Cultural differences can make homestays tricky – so follow these tips for a rewarding, enlightening experience
Don’t pat a Fijian on the head or point the soles of your feet at an Indonesian. Most homestay owners – especially those used to Westerners – are very forgiving of cultural gaffes, but learning “I’m sorry” in the local language is simple politeness. See our guide to South East Asia etiquette...
People won't trust you if they think you'll talk about them behind their backs. And don’t post gossip or judgements online – people in the remotest of places can be remarkably tech-savvy.
It’s a nice sentiment to want to distribute your tourist dollars, but if you move, everyone will have a theory about why you left the first place, which can lead to local tension.
Kiram Village Homestay, Malaysia (Shutterstock)

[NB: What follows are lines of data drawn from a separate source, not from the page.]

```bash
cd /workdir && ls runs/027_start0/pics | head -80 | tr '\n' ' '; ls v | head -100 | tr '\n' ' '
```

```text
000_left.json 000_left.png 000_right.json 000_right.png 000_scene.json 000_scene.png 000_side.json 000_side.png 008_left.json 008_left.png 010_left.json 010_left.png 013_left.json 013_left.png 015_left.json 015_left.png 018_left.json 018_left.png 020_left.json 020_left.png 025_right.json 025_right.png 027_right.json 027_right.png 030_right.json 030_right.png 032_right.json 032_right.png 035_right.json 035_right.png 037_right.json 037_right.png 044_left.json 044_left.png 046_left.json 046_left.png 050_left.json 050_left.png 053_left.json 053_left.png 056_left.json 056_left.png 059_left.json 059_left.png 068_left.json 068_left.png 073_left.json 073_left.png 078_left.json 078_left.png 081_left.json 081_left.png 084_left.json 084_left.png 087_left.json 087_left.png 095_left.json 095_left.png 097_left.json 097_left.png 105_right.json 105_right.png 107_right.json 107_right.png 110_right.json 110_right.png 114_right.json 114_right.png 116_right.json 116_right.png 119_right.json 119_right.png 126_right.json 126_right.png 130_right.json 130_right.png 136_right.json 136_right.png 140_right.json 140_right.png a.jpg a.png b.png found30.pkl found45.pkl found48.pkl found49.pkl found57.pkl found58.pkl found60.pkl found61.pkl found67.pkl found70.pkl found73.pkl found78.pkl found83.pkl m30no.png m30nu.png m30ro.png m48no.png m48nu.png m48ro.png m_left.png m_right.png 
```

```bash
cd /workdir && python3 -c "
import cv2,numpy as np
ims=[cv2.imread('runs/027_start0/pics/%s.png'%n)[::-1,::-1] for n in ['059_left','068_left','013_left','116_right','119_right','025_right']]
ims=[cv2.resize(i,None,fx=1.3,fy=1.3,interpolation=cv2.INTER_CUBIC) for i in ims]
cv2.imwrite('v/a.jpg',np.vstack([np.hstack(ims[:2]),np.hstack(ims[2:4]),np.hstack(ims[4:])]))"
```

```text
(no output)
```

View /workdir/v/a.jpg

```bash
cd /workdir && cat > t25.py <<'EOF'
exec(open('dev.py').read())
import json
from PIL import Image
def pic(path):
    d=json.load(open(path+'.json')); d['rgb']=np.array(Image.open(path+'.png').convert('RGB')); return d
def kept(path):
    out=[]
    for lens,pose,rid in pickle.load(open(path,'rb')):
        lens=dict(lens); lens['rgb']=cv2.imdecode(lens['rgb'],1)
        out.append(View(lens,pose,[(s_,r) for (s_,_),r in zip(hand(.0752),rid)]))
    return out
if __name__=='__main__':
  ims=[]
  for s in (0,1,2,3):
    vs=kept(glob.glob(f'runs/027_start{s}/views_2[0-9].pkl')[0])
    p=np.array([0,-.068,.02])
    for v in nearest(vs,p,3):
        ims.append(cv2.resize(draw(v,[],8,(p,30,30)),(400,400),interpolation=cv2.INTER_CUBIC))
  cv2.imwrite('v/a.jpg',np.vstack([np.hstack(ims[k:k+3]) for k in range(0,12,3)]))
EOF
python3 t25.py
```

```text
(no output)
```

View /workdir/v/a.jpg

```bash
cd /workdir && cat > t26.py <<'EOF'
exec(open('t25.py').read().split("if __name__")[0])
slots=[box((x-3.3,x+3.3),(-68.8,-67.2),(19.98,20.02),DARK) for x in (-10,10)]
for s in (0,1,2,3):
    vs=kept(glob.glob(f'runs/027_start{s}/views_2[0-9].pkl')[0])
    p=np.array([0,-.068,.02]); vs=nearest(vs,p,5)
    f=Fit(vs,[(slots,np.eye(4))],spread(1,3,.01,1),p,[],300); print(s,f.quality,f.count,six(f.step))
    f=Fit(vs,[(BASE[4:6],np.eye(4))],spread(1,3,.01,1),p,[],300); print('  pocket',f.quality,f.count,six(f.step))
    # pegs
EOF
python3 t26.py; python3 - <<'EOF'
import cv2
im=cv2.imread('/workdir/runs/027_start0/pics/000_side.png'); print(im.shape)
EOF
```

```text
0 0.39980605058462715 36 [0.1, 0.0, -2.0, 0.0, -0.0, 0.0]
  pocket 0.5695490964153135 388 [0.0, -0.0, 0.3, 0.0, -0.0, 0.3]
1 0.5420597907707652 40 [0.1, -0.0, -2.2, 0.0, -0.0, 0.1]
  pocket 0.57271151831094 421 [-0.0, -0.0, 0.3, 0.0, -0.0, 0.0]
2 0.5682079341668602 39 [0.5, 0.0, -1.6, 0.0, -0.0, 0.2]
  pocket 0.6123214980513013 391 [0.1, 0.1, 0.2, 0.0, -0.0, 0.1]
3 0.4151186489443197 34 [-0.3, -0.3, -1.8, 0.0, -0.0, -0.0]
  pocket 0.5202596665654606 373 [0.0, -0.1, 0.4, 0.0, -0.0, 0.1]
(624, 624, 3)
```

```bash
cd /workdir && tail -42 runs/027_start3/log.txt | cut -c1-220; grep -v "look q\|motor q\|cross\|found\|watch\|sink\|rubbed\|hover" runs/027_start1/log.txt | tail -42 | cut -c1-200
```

Not everyone wants to be the object of your photos. Ask your hosts if it’s appropriate to give a gift, such as a token sum of money, in exchange for a photo.
You'll learn a lot. People in remote villages get weary of hearing visitors advising them to stand up to the government / mining / logging companies. Keep your counsel and you’ll stay friends.
Most homestay operators barely make a profit; they do it mostly for the love of meeting new people. So don’t haggle too much over prices – it’s your trip, but their livelihood.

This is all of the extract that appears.